The one where Moffat gives you more reasons to fear statues.


In the 51st Century, Not-Yet-Professor River Song carves a message in Old High Gallifreyan onto the "home box" (like a black box) of a starliner, the Byzantium. 12,000 years later, the Doctor and Amy come across the message while the Doctor's "touring" a museum, "keeping score" by laughing at all the mistakes on the plaques and noting the bits he's been involved in. It says "Hello, sweetie". (Although Amy can't read the ancient Gallifreyan it's written in, which will be important later.) They run off with it, and after watching what's happening to River at this exact moment 12,000 years ago, they travel back just in time to catch River as she ejects herself from the starliner via the airlock after apparently doing what she does best - causing mass havoc! Before she leaves the ship, she offers those onboard a warning that there's something in the hold that will make sure the ship never reaches its destination.

To Amy's curiosity and the Doctor's slight resentment, River takes control of the TARDIS, having "had lessons from the very best". The Doctor was busy that day. The team follows the Byzantium to where it has landed — or, more accurately, crashed; guess River was right. Specifically, on top of an ancient, abandoned temple built on Alfava Metraxis. Not long after they've arrived, River is joined by a team of clerics, a military off-shoot of the Church led by a bishop, Father Octavian. They're hunting the creature that caused the ship to crash — a Weeping Angel. River has promised the Doctor's help in catching it, as it appears to have escaped into the "Maze of the Dead", the catacombs underneath the temple. Also, Amy quickly figures out that River has just got to be the Doctor's wife. The Doctor honestly doesn't know, and River delights in keeping the answer a secret.

As the clerics work on breaking into the temple, the Doctor and friends work on decoding the mystery of the Angels with a four-second clip of the Angel in the Byzantium. They also use an old book which, ominously, does not include any images of the Angels. The Doctor and River eventually realise that the book is trying to tell them that any image of the Angels essentially becomes an Angel, and is imbued with the qualities that make them so dangerous. Something that Amy is well ahead of them in discovering, having become trapped in the room with the recording of the Angel, which is gradually coming out of the screen towards her. Amy manages to defeat it by stopping the looped recording at the exact point where the image of the Angel is glitched out, but not before she looks into the Angel's eyes despite the Doctor's instructions. As the clerics manage to access the temple, Amy complains of something in her eye...

It just so happens that the catacombs are filled with statues, amongst which the Angel is hiding.

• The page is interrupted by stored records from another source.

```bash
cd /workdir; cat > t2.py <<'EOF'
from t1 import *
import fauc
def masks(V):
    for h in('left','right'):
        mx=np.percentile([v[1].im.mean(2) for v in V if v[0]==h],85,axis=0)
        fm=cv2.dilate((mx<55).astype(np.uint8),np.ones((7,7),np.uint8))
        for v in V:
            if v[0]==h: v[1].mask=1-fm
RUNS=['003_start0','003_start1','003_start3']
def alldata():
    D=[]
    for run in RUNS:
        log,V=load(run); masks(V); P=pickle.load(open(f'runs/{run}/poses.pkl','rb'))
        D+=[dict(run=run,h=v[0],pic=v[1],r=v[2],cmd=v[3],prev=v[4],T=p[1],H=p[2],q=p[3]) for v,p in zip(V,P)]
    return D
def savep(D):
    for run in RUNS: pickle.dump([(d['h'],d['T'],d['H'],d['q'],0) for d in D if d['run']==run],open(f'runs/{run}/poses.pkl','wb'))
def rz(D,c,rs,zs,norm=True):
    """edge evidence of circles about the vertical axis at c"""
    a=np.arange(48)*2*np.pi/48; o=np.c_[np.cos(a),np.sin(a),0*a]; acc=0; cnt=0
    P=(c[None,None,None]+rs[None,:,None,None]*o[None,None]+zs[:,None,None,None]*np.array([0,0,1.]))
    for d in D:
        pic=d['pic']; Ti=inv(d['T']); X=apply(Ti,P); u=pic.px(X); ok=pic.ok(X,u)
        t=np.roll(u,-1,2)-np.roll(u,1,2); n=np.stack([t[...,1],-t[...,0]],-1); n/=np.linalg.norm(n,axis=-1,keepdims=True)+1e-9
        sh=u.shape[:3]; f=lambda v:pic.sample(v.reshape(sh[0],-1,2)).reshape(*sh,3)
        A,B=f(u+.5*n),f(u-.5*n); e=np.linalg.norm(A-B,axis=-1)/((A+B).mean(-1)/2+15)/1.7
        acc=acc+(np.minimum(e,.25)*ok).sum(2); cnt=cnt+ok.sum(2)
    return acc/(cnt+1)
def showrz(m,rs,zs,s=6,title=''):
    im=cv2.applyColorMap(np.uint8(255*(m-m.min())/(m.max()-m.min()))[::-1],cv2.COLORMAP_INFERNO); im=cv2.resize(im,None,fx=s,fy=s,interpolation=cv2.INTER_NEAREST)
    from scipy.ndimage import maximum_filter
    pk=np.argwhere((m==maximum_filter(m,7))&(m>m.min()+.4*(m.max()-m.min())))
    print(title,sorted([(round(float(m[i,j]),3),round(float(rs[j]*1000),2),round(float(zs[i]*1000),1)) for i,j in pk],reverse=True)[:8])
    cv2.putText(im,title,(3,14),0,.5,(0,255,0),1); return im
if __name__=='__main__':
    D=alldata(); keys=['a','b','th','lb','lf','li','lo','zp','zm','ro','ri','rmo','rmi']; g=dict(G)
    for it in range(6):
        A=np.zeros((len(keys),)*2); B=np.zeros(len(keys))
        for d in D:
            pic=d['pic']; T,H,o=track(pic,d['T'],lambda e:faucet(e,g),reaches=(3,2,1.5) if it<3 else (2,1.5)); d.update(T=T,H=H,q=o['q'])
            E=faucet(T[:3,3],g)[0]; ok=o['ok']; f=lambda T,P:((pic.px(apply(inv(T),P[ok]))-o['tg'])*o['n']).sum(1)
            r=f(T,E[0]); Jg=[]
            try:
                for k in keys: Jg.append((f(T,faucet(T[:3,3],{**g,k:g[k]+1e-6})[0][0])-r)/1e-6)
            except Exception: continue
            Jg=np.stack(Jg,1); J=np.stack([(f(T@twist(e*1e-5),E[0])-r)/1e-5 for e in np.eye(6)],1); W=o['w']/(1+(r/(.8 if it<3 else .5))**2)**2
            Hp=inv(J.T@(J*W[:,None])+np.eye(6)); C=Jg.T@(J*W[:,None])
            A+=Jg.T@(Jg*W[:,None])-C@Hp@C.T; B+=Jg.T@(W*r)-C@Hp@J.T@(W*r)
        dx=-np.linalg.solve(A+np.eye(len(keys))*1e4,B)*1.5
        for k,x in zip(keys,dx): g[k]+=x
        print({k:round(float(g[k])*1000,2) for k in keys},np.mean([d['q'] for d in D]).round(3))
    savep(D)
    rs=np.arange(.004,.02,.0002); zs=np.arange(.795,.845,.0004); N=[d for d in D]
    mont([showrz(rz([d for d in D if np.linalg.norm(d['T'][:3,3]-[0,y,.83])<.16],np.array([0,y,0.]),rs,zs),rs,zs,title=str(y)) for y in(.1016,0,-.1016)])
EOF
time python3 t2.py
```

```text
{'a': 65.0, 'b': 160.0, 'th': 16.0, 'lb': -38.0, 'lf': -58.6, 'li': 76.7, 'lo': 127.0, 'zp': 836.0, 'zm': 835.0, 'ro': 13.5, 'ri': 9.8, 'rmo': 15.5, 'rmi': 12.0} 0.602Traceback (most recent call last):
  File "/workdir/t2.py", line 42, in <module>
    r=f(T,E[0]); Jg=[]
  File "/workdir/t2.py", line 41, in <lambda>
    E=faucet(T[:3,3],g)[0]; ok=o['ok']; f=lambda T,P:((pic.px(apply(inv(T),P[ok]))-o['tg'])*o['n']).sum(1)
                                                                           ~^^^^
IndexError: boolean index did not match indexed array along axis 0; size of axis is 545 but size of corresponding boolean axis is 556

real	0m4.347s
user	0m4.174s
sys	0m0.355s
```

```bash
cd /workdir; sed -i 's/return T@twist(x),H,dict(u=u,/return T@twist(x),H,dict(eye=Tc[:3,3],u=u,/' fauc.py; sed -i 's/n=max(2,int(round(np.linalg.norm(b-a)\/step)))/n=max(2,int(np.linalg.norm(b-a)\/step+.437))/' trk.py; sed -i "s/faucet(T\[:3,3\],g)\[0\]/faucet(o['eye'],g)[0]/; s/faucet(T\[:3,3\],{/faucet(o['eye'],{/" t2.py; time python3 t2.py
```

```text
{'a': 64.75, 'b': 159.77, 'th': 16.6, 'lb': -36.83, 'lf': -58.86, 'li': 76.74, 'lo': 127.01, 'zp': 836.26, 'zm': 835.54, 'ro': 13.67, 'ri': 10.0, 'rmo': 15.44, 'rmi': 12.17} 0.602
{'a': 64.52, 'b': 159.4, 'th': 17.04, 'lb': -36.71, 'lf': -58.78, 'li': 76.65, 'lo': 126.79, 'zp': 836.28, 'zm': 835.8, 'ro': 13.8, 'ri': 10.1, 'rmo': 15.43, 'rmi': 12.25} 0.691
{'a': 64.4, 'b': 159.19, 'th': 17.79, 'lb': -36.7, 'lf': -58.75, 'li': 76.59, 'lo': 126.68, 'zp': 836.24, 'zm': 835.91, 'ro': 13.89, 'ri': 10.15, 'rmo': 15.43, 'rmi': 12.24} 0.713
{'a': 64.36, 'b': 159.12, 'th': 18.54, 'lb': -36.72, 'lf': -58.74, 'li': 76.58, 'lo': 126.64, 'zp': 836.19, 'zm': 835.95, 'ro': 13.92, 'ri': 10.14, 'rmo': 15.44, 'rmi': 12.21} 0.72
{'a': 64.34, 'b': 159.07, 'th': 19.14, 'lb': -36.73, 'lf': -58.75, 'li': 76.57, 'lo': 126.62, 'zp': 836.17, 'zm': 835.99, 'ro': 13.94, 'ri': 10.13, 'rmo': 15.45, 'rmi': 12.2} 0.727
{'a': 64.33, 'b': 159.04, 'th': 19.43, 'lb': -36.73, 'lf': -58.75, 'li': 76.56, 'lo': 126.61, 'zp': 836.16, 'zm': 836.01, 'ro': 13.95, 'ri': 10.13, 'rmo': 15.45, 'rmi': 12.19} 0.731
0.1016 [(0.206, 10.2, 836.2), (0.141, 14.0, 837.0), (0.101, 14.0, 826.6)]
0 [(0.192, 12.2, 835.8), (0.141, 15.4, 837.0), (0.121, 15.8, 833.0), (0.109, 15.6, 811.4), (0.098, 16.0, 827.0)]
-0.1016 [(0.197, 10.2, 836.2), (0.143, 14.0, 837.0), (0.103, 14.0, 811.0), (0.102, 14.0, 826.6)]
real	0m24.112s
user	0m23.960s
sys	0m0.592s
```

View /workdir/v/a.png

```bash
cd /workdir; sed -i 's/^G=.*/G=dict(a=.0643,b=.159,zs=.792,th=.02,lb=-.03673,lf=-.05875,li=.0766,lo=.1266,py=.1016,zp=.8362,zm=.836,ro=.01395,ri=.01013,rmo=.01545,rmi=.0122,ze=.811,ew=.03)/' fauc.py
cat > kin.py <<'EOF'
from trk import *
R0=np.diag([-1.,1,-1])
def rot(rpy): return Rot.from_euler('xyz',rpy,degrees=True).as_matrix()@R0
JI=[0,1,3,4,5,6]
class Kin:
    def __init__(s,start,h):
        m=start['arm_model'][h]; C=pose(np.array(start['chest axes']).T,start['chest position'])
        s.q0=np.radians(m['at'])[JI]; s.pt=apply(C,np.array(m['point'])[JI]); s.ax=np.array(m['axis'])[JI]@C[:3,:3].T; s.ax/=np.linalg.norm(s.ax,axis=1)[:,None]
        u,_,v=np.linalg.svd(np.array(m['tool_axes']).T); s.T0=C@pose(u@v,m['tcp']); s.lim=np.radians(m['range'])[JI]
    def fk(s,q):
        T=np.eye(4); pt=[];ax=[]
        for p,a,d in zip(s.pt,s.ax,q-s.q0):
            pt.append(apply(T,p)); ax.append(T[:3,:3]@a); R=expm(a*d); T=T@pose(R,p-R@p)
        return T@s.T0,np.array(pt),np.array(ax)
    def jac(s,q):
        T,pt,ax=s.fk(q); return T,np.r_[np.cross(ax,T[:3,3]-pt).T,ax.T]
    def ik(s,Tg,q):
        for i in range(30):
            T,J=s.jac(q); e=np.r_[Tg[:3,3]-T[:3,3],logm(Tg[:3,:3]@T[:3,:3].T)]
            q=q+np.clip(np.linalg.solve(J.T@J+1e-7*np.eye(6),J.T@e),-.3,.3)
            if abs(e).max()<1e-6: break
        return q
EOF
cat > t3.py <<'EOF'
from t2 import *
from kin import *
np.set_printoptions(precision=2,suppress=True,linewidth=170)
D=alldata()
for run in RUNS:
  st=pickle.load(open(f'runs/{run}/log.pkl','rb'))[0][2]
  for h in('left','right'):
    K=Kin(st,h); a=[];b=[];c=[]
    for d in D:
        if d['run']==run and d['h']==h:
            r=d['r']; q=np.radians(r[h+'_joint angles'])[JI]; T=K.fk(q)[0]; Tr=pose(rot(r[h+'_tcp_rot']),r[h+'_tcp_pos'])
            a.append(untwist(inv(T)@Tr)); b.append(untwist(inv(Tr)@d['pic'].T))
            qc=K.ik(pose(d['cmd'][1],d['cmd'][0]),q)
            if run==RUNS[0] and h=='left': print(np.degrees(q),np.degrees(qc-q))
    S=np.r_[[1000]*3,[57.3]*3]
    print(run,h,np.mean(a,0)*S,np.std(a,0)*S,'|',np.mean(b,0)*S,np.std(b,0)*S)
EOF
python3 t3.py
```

The Doctor begins to explore, Octavian is cryptic, River has a dark secret and the clerics investigating the one clear exit from the catacombs are gradually picked off by the Weeping Angel (as in killed, even though the Angels only used to send their victims back in time). Also, Amy feels sand pouring out of her eye.

As the party investigates deeper into the temple, the Doctor and River realise something terrible which has been staring them in the face all this time — the Aplans were two-headed beings, whereas the statues in the Maze of the Dead are all humanoid. They're all Angels, emaciated and weakened from centuries underground. The radiation from the crashed ship is giving them strength and reviving them, exactly what the Angel on board had intended. The Doctor has unwittingly led everyone into danger.

At the same time, the voice of a dead cleric with whom the Doctor had previously connected appears on the radio to warn them; the Angels are hunting them down. As they escape, Amy's hand suddenly turns to stone, trapping her by holding on to something. Refusing to leave her despite her pleas, the Doctor tells Amy that it's just the Angel messing with her head... and convinces her by biting her hand. She's less than grateful.

Finding themselves directly under the hull of the Byzantium, the party's torches are failing as the Angels continue to draw power and grow stronger. The Angels appear over the radio to taunt the Doctor for failing them all, hoping to make him angry. Unfortunately for them, it seems to work — after asking everyone whether they trust him, the Doctor grabs a gun from Octavian and aims it at the gravity well, warning the Angels that they've made a mistake, because there's one thing that should never, ever be put in a trap:

"Me."

Bang. The Doctor shoots the gravity globe. Cut to credits.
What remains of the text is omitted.